We are fully immersed in the digital age of healthcare, where Artificial Intelligence (AI) is beginning to impact the industry. A recent survey on AI in health care reveals that proper implementation of AI remains a priority for many industry executives, given its potential contribution to automating workflows, achieving health equity, improving patient care and gaining tangible cost savings.
The implementation of AI in healthcare will take many years, thus, there are still areas of the industry that have significant opportunities to be realized through automation. One of these areas is clinical data management. The standard process of manually mining clinical data is extremely time-intensive for clinical experts, who are already working against years’ worth of backlogs due to the ongoing health care labor shortage. This also has implications for the quality of the clinical data, as the farther it’s removed from the patient interaction, the less relevant it becomes for medical research.
The integration of AI into our existing technology, however, may serve as a solution: this enhanced technology can augment clinical experts’ capabilities, ultimately improving efficiency and data integrity.
The role of artificial intelligence in clinical data management Today, there is a great deal of rich clinical information that could be used to inform medical decisions trapped in large pools of unstructured data. For example, doctor’s notes must be extracted and interpreted to capture the valuable insights that can be used to advance precision medicine, support regulatory decision making and understand real-world outcomes of certain therapies. To be used in these real world data applications, which also serves as a source of revenue for hospitals, this valuable clinical information requires a copious amount of time for clinicians to uncover without automation.
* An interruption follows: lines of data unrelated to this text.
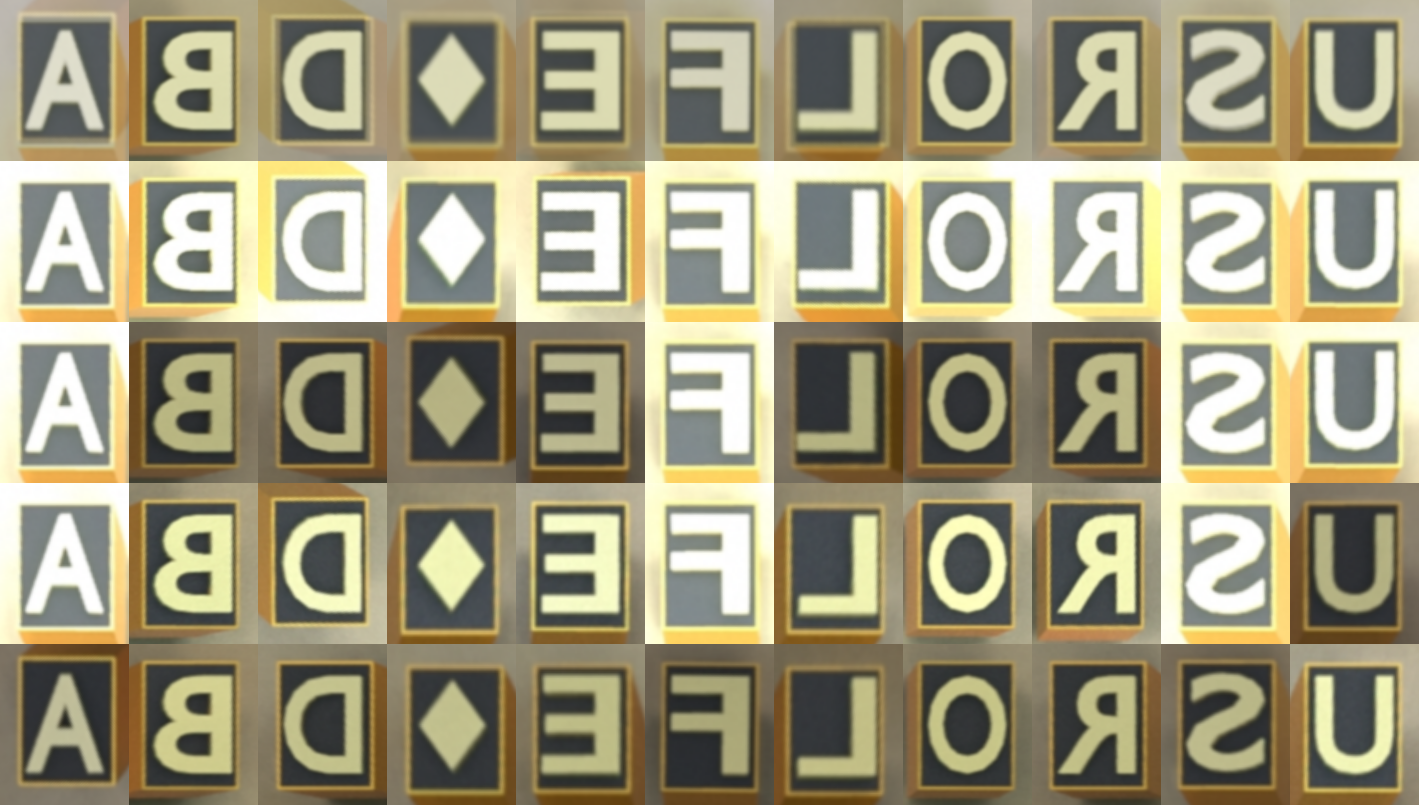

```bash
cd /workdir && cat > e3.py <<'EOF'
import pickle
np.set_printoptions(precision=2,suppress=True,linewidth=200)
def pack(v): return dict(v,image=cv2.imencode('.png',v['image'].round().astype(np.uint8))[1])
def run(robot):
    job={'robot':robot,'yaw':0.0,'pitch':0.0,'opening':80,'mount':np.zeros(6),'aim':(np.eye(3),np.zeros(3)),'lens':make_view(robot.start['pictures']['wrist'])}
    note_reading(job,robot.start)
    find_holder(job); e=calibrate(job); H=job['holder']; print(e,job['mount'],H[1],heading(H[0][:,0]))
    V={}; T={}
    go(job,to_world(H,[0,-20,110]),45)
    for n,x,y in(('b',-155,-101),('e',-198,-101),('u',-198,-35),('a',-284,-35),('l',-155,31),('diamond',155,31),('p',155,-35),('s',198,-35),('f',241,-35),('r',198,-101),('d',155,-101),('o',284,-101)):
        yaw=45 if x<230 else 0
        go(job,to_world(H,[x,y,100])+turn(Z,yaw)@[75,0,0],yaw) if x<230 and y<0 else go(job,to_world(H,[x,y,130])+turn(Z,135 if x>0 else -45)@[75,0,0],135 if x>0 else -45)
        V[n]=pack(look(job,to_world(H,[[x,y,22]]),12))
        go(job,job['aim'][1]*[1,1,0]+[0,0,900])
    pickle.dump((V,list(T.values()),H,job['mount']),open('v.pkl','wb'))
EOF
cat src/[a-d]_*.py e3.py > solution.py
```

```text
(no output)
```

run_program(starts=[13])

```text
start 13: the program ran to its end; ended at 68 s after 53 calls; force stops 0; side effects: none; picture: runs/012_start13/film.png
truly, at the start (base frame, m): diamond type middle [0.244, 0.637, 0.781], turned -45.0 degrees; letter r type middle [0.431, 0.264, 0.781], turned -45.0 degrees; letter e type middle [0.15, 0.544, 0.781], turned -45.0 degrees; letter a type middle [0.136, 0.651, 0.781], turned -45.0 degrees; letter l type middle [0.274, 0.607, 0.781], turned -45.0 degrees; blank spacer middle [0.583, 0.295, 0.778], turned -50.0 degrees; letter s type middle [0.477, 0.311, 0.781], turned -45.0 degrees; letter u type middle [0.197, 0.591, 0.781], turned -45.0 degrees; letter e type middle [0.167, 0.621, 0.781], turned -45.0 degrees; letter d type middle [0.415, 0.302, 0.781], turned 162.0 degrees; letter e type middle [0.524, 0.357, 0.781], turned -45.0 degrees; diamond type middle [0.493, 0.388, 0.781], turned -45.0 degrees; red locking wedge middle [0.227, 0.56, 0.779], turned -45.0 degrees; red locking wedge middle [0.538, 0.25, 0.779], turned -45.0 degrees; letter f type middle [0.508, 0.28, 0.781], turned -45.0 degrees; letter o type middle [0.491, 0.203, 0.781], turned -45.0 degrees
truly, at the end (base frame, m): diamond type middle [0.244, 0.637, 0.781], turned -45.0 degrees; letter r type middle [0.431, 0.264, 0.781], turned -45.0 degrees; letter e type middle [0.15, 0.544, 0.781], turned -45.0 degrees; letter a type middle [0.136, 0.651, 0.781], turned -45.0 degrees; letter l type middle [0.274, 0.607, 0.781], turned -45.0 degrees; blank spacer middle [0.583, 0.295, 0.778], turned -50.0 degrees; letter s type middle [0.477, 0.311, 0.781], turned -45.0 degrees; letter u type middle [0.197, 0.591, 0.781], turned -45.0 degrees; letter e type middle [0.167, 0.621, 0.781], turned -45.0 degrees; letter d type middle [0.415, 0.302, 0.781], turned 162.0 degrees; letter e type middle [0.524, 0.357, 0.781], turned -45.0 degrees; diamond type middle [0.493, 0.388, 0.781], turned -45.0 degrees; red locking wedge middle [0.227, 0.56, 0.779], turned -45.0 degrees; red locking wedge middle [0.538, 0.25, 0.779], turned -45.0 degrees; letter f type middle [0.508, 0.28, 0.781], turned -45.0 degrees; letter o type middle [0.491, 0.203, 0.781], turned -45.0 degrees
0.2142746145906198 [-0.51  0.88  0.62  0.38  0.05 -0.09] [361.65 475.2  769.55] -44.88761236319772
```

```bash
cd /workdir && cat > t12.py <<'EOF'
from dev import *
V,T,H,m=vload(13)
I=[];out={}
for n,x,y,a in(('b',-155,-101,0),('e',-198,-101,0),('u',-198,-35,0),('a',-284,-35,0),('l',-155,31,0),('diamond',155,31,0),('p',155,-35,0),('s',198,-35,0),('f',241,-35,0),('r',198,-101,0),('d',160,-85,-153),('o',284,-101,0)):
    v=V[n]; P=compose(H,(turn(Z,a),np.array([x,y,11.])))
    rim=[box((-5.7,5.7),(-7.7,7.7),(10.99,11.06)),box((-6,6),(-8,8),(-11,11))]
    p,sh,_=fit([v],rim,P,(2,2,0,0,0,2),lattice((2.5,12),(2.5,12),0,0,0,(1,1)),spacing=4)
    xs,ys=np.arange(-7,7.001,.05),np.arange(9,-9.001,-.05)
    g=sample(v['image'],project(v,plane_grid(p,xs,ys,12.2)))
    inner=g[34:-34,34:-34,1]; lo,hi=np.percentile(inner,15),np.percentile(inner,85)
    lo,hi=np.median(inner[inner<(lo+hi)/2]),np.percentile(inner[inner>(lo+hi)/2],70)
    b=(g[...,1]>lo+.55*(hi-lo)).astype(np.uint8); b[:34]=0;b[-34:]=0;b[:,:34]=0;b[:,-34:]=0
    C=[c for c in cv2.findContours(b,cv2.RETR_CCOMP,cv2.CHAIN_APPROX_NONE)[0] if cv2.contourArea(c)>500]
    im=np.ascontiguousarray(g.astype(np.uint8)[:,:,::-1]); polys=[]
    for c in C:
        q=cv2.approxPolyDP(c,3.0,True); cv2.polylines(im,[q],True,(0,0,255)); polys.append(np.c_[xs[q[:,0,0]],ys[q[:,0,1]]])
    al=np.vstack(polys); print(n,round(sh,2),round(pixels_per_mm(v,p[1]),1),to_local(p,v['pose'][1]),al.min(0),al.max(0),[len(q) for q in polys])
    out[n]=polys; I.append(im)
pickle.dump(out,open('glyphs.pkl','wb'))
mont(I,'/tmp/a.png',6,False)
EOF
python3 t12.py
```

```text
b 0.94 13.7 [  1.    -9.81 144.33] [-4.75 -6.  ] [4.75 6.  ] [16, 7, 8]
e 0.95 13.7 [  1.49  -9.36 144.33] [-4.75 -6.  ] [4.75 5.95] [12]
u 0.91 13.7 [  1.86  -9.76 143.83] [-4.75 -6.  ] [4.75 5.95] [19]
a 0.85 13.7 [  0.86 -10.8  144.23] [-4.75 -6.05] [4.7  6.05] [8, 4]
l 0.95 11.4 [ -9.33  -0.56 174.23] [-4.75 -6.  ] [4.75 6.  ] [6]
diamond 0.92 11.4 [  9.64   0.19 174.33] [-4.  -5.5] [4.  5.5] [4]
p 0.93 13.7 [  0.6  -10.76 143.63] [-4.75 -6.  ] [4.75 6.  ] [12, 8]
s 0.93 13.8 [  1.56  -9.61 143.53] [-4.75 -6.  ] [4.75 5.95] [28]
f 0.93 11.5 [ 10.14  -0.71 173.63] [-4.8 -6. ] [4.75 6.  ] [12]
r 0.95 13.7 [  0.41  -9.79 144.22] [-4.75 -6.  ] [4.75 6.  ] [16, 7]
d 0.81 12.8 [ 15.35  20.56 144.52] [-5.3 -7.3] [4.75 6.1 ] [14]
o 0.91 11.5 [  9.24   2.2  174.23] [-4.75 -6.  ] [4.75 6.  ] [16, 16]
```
This inefficiency is precisely where AI can help.
AI can assist clinical data experts in identifying recurring themes and trends through topic modeling and natural language processing, greatly reducing the amount of work that the experts must do themselves. This tool allows individuals working through the data to use their expertise as an auditor versus the abstractor. Thanks to a more streamlined process, clinical experts can spend their time more efficiently, interrogating only the data the AI has flagged as important information.
As a result, AI is poised to serve as an invaluable tool that can drive deep exploration of data to unearth patterns and trends that comprise true health care intelligence.